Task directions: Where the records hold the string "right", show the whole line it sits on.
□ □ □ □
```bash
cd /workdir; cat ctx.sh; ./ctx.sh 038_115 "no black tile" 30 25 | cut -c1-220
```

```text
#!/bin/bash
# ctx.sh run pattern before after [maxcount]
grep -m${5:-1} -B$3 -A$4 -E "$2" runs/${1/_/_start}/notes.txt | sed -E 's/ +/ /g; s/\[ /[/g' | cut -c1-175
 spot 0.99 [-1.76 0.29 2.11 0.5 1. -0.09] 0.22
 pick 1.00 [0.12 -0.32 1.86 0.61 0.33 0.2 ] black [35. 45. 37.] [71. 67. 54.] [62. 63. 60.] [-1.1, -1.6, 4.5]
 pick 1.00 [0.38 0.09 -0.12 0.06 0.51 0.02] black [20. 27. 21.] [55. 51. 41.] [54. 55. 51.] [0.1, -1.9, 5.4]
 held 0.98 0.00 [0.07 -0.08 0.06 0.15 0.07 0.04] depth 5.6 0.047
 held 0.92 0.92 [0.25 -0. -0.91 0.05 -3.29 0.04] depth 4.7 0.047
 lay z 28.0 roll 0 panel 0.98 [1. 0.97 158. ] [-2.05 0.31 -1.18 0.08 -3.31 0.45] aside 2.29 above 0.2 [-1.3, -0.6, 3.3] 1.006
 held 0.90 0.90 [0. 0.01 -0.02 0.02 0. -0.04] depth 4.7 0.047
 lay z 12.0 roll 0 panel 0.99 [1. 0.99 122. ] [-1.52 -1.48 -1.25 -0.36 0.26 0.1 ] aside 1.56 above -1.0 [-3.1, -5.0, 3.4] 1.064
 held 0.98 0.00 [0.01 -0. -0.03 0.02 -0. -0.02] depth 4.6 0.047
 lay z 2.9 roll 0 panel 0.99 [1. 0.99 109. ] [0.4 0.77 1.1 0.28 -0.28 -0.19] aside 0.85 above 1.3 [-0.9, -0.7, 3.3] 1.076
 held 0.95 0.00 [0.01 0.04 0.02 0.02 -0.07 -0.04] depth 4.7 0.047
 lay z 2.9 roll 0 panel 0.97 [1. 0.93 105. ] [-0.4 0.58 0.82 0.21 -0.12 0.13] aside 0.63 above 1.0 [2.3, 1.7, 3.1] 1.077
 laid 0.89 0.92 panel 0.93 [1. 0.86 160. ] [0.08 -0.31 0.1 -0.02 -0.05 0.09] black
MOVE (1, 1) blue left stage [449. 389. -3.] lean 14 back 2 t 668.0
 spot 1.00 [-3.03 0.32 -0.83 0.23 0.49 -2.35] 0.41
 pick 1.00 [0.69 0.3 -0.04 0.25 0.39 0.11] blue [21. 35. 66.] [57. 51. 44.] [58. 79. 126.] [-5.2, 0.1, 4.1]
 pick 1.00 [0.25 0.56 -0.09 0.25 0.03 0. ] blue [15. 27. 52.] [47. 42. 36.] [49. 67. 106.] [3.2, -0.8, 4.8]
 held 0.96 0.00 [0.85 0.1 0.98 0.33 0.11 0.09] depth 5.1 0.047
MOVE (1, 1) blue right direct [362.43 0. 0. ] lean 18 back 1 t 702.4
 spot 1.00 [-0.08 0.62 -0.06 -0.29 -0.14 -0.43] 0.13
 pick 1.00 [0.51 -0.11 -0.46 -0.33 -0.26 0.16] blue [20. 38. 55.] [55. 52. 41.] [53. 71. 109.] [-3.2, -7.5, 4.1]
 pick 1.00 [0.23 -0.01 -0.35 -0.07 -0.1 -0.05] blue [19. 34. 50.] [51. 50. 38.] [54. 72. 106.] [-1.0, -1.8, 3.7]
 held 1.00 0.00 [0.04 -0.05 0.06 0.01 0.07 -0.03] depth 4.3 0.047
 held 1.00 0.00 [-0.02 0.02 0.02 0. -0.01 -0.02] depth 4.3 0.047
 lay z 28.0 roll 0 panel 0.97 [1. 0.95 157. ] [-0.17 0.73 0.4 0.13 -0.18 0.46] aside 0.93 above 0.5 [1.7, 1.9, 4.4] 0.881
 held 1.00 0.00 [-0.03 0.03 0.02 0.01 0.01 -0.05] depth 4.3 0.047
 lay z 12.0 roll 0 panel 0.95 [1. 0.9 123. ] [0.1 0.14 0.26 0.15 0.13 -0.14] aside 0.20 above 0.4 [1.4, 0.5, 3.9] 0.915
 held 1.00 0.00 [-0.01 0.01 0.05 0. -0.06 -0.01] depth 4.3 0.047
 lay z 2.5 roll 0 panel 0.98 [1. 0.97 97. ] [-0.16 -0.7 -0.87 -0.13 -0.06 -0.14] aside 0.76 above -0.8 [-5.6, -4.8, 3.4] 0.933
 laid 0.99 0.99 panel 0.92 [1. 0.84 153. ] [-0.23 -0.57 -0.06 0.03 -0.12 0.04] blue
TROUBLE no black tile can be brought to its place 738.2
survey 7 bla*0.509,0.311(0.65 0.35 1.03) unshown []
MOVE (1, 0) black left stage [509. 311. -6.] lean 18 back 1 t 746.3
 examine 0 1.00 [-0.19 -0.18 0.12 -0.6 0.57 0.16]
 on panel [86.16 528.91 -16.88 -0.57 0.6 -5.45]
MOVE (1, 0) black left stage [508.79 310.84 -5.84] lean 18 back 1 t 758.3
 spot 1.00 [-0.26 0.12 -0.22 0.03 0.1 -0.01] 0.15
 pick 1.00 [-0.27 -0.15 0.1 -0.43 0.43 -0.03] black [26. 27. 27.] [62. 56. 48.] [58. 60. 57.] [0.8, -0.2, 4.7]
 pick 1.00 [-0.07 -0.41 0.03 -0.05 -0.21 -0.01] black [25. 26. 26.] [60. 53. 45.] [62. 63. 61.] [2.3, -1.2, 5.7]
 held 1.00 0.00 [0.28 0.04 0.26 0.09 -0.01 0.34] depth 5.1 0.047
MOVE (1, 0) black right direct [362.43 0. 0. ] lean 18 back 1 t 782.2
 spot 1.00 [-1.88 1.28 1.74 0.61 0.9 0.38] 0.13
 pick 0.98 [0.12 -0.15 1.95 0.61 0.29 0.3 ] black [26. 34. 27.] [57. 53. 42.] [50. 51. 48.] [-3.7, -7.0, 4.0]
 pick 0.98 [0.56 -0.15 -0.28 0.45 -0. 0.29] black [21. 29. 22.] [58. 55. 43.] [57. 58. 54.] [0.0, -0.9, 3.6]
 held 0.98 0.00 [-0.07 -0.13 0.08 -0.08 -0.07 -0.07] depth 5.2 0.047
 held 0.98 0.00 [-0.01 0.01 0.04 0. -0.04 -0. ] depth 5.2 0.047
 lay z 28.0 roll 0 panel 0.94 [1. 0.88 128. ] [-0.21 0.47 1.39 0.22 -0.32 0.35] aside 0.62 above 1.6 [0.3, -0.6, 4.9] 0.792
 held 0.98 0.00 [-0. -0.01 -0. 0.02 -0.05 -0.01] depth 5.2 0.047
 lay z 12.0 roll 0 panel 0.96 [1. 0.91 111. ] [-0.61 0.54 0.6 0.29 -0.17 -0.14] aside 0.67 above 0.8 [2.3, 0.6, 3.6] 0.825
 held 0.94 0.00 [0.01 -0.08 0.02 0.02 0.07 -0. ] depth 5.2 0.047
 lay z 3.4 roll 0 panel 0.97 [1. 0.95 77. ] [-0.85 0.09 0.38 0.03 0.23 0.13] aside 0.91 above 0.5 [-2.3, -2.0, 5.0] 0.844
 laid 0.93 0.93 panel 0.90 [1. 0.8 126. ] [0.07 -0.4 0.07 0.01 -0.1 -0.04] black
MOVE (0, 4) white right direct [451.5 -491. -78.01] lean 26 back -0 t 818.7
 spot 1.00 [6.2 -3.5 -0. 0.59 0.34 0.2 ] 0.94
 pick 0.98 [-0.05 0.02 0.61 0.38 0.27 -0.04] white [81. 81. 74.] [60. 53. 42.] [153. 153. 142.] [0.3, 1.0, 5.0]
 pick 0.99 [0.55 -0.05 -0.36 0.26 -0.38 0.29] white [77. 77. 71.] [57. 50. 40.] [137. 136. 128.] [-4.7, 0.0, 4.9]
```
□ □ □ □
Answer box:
MOVE (1, 1) blue right direct [362.43 0. 0. ] lean 18 back 1 t 702.4
MOVE (1, 0) black right direct [362.43 0. 0. ] lean 18 back 1 t 782.2
MOVE (0, 4) white right direct [451.5 -491. -78.01] lean 26 back -0 t 818.7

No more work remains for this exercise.